Messagepar Pasmafaute » dim. 04 déc. 2016, 15:23

C'est une question compliquée, je vais essayer de donner quelques éléments de réponse (c'est purement à titre personnel de la part d'un sympathisant du PPfr, ce n'est pas forcément la ligne du parti).

Tout d'abord, il faut bien noter que le coût d'un produit tendra vers son coût de production marginal. Or, le coût de reproduction d'un fichier numérique est virtuellement égal à zéro, donc tout ce qui peut être numérisé verra son prix tendre vers le gratuit.
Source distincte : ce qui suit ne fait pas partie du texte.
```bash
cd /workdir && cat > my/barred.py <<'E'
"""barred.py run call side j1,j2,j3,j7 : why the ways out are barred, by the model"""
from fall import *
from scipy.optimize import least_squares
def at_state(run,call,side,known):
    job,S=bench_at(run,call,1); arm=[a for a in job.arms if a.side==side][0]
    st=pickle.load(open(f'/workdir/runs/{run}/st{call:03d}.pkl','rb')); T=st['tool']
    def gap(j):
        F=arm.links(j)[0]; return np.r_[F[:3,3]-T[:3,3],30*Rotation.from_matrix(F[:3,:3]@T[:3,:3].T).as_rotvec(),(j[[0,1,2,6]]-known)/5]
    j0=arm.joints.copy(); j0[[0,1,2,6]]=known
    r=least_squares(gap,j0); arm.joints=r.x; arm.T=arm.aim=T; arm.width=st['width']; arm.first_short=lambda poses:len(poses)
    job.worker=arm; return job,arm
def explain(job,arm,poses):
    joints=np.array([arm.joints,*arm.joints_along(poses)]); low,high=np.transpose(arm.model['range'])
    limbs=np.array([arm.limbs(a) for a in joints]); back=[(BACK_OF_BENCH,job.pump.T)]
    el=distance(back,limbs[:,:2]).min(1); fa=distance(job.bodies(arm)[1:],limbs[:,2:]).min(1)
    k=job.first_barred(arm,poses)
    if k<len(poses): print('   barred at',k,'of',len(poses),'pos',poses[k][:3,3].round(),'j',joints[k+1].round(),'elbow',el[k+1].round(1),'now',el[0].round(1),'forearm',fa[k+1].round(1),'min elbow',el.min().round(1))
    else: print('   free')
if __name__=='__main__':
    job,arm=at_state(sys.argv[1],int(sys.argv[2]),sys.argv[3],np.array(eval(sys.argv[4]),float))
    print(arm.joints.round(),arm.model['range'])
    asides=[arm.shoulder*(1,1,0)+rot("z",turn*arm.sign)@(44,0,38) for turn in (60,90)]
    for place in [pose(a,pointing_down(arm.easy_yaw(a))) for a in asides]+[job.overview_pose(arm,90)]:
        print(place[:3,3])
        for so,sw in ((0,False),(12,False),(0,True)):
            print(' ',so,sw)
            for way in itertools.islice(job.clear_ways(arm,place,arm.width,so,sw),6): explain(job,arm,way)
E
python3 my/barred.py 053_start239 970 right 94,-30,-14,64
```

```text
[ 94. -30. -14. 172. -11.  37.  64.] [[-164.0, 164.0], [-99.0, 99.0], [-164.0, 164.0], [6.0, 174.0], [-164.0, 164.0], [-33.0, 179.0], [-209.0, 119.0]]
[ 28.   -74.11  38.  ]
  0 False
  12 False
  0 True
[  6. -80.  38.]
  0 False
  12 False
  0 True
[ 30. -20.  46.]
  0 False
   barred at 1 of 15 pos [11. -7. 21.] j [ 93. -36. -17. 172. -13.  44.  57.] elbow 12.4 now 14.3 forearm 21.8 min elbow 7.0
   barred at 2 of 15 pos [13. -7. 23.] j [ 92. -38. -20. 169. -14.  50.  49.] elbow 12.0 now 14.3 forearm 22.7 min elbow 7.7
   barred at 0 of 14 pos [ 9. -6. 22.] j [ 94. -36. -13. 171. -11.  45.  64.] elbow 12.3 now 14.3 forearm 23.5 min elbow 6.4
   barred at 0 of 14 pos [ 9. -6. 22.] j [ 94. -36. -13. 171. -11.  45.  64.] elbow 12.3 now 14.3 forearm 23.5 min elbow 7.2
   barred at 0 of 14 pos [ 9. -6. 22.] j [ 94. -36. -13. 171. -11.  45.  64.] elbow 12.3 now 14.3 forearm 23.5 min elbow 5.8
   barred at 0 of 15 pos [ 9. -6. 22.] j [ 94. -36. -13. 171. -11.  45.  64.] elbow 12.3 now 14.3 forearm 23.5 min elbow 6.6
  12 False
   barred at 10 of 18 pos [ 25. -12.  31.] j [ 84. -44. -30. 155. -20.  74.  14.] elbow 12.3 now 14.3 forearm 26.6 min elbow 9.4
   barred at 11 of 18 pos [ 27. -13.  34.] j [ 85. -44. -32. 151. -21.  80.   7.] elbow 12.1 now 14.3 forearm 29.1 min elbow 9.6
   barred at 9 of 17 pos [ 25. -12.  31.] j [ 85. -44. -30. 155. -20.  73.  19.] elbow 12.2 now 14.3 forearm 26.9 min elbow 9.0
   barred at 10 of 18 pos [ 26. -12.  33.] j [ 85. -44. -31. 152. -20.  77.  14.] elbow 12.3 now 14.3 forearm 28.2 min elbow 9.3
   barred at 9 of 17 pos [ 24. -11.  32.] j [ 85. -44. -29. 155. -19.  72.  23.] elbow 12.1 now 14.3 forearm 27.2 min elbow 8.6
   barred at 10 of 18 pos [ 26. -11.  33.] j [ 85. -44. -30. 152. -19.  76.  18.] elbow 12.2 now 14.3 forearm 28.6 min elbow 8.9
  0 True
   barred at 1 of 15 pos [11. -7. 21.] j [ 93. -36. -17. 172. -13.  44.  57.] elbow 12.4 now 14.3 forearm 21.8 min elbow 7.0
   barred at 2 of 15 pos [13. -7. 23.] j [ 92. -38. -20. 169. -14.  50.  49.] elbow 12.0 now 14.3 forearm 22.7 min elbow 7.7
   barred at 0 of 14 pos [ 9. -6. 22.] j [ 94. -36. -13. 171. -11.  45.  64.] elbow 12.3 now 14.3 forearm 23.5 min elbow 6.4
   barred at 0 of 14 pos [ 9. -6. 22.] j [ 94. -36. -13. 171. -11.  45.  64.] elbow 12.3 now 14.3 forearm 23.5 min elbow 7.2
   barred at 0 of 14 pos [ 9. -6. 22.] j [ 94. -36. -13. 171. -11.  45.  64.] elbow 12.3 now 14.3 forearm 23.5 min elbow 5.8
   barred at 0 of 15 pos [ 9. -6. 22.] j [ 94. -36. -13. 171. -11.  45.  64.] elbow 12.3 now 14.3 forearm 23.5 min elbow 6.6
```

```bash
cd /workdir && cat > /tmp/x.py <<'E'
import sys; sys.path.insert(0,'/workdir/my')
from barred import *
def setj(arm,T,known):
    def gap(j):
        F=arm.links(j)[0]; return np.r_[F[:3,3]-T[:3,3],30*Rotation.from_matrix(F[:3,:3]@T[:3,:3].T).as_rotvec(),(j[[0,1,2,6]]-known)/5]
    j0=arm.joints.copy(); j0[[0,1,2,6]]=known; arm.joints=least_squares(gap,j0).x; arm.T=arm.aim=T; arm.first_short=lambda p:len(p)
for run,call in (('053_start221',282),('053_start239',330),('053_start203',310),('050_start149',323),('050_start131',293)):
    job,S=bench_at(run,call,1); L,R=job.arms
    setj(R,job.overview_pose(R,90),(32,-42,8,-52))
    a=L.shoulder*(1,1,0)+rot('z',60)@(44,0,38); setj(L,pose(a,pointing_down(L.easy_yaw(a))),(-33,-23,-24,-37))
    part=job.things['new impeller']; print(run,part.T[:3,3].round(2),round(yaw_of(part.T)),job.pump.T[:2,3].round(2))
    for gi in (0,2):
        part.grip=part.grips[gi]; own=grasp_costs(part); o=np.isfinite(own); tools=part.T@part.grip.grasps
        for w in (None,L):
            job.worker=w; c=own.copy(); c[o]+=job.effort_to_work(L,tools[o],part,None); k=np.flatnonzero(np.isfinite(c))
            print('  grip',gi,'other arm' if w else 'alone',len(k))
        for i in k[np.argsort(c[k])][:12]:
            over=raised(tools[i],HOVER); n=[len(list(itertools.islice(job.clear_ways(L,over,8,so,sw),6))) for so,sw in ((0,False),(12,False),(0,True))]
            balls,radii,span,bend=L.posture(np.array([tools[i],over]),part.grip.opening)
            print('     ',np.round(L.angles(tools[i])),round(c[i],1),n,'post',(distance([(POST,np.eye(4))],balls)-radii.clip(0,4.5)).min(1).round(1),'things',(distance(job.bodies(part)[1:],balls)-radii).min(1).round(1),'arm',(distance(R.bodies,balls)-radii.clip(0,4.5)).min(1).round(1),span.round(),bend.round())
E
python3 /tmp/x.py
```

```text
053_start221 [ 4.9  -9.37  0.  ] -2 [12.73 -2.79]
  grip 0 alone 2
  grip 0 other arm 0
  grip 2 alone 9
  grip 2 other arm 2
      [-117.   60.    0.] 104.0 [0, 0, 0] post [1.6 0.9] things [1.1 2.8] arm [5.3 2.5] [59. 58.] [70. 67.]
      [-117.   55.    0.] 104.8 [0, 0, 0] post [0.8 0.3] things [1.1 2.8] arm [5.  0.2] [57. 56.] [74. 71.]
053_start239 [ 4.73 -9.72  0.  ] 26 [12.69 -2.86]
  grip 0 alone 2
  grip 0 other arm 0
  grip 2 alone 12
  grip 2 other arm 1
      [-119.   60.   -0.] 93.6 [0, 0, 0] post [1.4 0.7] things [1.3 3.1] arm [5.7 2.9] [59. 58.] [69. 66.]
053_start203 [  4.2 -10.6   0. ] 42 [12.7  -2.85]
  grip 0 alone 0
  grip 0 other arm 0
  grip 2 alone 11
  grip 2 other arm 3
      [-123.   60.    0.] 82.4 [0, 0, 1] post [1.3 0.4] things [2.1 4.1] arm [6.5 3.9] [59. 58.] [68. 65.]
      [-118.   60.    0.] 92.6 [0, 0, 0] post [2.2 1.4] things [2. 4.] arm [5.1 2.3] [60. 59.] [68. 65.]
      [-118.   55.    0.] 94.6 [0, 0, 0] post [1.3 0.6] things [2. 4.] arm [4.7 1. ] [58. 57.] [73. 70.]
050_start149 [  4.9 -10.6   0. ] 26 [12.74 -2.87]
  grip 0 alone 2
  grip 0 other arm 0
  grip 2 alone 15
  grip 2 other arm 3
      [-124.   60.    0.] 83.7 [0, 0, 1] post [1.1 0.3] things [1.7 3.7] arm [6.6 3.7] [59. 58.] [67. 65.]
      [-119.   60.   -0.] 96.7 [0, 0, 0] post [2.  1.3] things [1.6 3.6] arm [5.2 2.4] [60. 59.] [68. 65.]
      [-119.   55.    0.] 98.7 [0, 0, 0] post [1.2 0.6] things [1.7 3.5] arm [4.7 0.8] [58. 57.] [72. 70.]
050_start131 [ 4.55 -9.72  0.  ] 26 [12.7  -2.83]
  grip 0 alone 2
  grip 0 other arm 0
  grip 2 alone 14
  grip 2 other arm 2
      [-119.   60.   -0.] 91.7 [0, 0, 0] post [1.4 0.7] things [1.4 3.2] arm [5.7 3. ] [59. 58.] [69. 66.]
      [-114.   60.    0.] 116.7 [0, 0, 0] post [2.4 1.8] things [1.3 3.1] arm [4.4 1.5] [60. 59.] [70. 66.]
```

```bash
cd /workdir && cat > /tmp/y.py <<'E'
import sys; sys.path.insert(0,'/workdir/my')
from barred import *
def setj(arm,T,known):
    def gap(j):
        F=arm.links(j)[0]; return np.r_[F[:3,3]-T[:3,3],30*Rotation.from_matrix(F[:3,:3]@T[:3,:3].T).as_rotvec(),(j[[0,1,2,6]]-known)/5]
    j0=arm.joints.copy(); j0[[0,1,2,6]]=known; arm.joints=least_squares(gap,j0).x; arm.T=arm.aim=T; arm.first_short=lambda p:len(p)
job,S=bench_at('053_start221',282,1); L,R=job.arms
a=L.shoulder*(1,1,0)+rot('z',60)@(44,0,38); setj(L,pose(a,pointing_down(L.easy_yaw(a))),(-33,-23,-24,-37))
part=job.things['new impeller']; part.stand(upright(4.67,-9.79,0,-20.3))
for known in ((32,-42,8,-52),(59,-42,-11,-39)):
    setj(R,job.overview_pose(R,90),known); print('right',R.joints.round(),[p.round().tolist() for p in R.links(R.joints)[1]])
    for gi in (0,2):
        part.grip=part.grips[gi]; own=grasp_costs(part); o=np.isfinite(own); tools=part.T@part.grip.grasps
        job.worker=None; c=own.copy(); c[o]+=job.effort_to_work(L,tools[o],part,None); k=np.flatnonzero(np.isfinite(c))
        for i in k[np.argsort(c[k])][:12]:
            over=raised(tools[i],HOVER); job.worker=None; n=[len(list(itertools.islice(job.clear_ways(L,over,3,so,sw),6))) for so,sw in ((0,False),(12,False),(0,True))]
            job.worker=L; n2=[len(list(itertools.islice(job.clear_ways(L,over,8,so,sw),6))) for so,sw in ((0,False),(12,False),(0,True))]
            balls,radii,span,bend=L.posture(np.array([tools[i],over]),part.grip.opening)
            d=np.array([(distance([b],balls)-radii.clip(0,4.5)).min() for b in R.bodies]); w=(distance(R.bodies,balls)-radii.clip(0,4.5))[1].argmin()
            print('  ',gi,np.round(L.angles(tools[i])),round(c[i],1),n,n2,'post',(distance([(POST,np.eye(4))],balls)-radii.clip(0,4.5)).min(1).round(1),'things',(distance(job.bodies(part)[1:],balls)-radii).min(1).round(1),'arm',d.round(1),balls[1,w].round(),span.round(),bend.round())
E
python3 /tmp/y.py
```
Sans oublier qu'un fichier numérique est un bien non rival (ce n'est pas parce que j'ai copié le tiens que tu ne l'as plus). On se place du coup dans une économie dite d'abondance, compter sur la rareté d'un produit pour augmenter son prix ou espérer le vendre à l'unité n'a plus aucun sens. Essayer de recréer les conditions d'une rareté artificielle sera voué à l'échec (et c'est pourtant bien ce qu'essaye de faire la HADOPI, tant pis pour elle).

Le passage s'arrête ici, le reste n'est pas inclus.